Managing time is difficult, with so many things (people, tasks, responsibilities, digital devices, and social media, just to name a few) demanding a piece of it. Several years ago, I wrote an article called, “Drink, Pour, or Put a Lid on It,” using the idea of water as an illustration of time, with three ways to manage it.
The article turned into a workshop, which I have since delivered to groups of senior and mid-level managers.
The workshop begins with a demonstration using an empty glass, a pitcher of water, and a lid.
First, I fill up the glass with water, representing the items on your To Do list for a day.
The quickest way to chip away at that list (or empty the glass) is Do something! Drink some water. Get some of those things off your to-do list by actually doing them. Check them off. Done! It’s a great feeling.
Then, when things pop up – like a new deadline, a crisis, an interesting project, or lunch with an old friend – you’ll have room in the glass to say “yes” without the stress of an overloaded schedule.
Glass getting too full?
Pour out some water, which is essentially delegating. This sounds easy, but there are many reasons we don’t delegate.
Here are some of them. Have you ever said or thought any of these?
- I like doing this (even though someone on my staff should be doing it).
- It’s easier to do it myself than take the time to train someone else.
- It has a lot of upward visibility, and I’d like the glory.
- Someone might do it better than I would, and I will look incompetent.
- Someone else won’t do it just the way I would. (Perfectionism).
- I don’t have anyone on my team who can do this. (Not developing your staff?)
- Delegating in the past was a disaster. I ended up doing it myself anyway.
You can add your own to the list, but pouring is another way to make room in your schedule.

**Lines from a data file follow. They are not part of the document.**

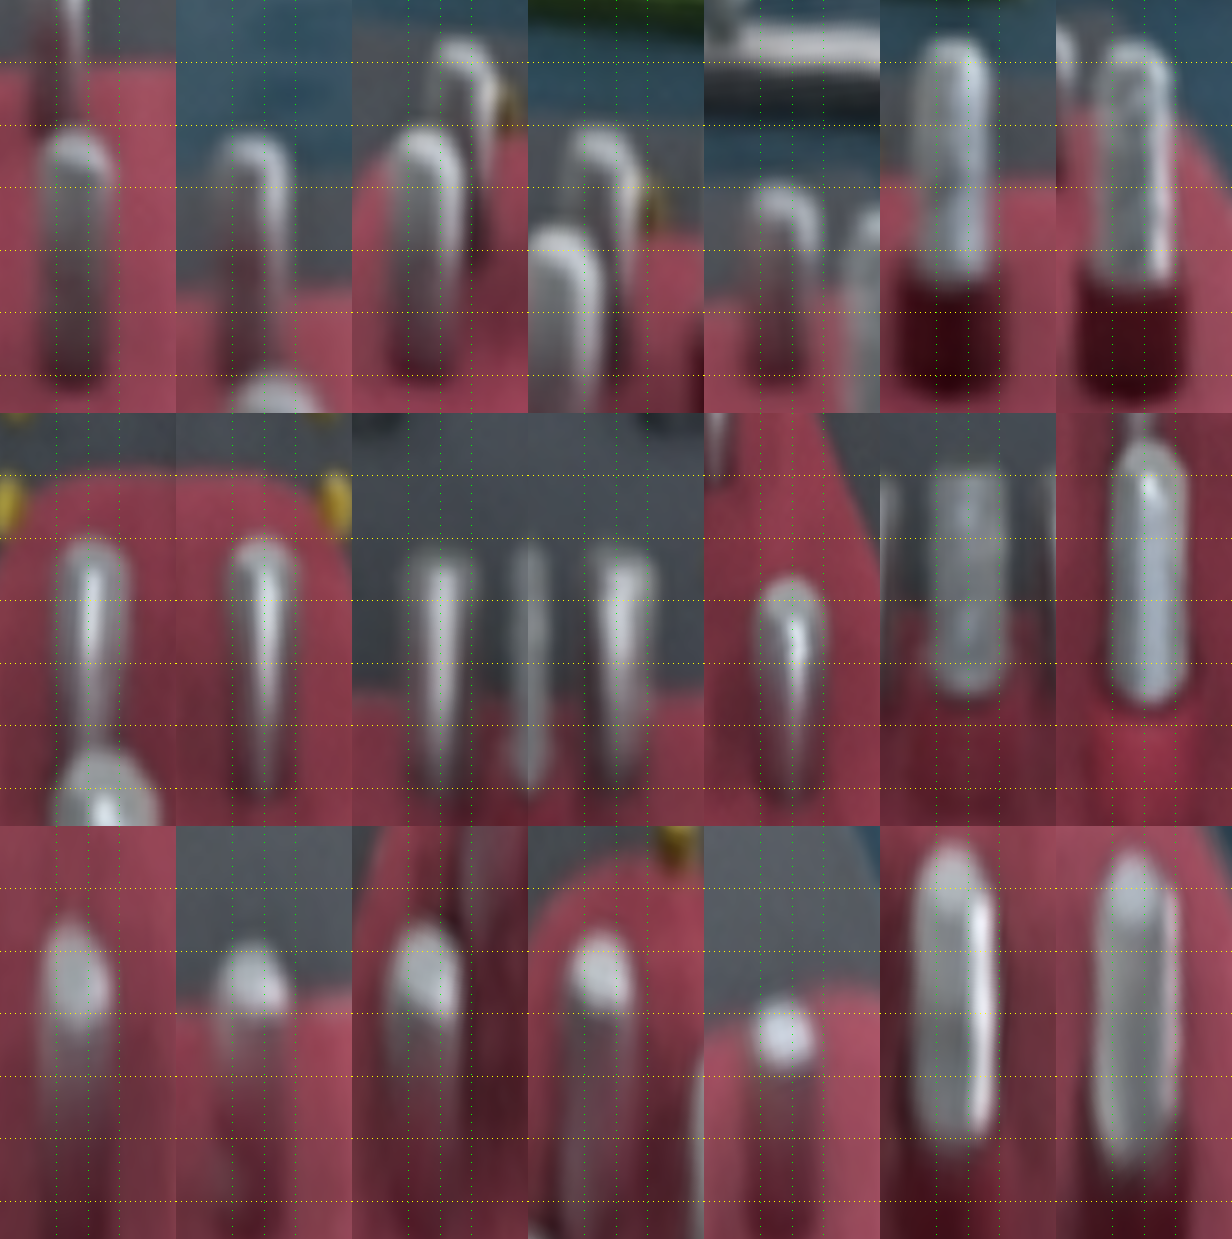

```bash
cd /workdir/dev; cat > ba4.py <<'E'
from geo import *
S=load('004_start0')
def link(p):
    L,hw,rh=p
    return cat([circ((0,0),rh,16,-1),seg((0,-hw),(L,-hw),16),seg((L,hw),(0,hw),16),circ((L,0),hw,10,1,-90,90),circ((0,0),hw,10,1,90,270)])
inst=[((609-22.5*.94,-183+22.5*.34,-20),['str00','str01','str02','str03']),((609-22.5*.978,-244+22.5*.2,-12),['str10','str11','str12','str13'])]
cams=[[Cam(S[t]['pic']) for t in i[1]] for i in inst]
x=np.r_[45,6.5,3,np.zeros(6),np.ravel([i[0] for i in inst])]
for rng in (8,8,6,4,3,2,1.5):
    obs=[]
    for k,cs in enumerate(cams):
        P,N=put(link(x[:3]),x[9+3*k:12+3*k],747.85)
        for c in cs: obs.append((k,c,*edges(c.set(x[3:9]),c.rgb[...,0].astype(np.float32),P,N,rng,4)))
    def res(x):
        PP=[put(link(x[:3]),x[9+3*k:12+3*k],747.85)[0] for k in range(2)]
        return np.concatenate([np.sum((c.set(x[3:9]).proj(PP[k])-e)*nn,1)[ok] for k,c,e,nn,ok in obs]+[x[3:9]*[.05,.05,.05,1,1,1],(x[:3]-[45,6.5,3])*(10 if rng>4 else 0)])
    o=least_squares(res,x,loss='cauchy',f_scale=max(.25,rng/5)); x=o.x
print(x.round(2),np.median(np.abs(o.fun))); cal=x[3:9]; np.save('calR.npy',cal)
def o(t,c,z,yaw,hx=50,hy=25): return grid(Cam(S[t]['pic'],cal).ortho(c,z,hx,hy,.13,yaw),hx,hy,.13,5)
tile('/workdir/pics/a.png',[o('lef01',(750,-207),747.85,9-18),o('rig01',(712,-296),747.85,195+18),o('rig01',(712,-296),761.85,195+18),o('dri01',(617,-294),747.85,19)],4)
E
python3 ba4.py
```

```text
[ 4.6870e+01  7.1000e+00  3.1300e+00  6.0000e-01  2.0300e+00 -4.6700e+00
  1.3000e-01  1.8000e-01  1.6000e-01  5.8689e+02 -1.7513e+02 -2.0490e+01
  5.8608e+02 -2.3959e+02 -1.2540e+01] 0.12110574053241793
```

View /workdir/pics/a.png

What if you are a business owner and don’t have a team to which you can delegate work?
Use technology, spreadsheets, calendars, and apps to manage and analyze data.
How about outsourcing? Do you need to do this at all? If it has been on your to-do list for several months, is it really worth any effort—for you or anyone else?
If not, ditch it. Cross if off.
Put a Lid on It
The workshop was going well until I got to the last point – “Put a Lid on It,” which is all about how to say, “No.”
To demonstrate, I put a lid on the glass and poured water over it. Of course, the water spilled over the lid, but it did not add to the water in the glass. Sometimes you have to set boundaries for yourself and just say No!
The room went silent. Eyes wide open. I hit a nerve.
Drink and Pour were okay, but saying, “No” made the room uncomfortable.
I shared some scripts for nicely saying no to people who create emergencies by not drinking (doing) and pouring (delegating). What happens when you keep saying yes? You end up with the glass overflowing with other peoples’ responsibilities.
The participants were still skeptical. The fear of disappointing someone, not being a team player, or not appearing “nice” was worse than being overloaded with someone else’s work.
“Putting a lid on it” has been one of the best lessons I have learned in my career.
I have learned to respect myself and my time without disrespecting anyone else. Saying “no”is a stress reliever, allowing me to use my time and energy for those matters which are a priority for me and truly important.
If you don’t put a lid on your glass once in a while, you become the open vessel everyone else can dump things into. If you have no boundaries, the gates are open wide.
“Being kind” to everyone else by overloading yourself ends up hurting the one person who matters most…You!
This may sound harsh (as one workshop participant put it), but think about it. What good are you as a worker, supervisor, manager, director, or CEO if you’re so bogged down with everyone else’s priorities that you don’t have time to do what you should be doing?
One of the greatest lessons I learned as a new supervisor came after my director said “no” to taking back a project at which I had failed. Instead, she gave me a few pointers and sent me back to figure it out. I did, and ended up getting the praise and recognition for completing the project, and a huge boost of confidence.
Drink, Pour, and occasionally Put a Lid on It!
The last technique may be difficult, but it is also the most effective. Get good at Putting on that Lid, and you’ll be amazed at how much more time you have to Drink and Pour.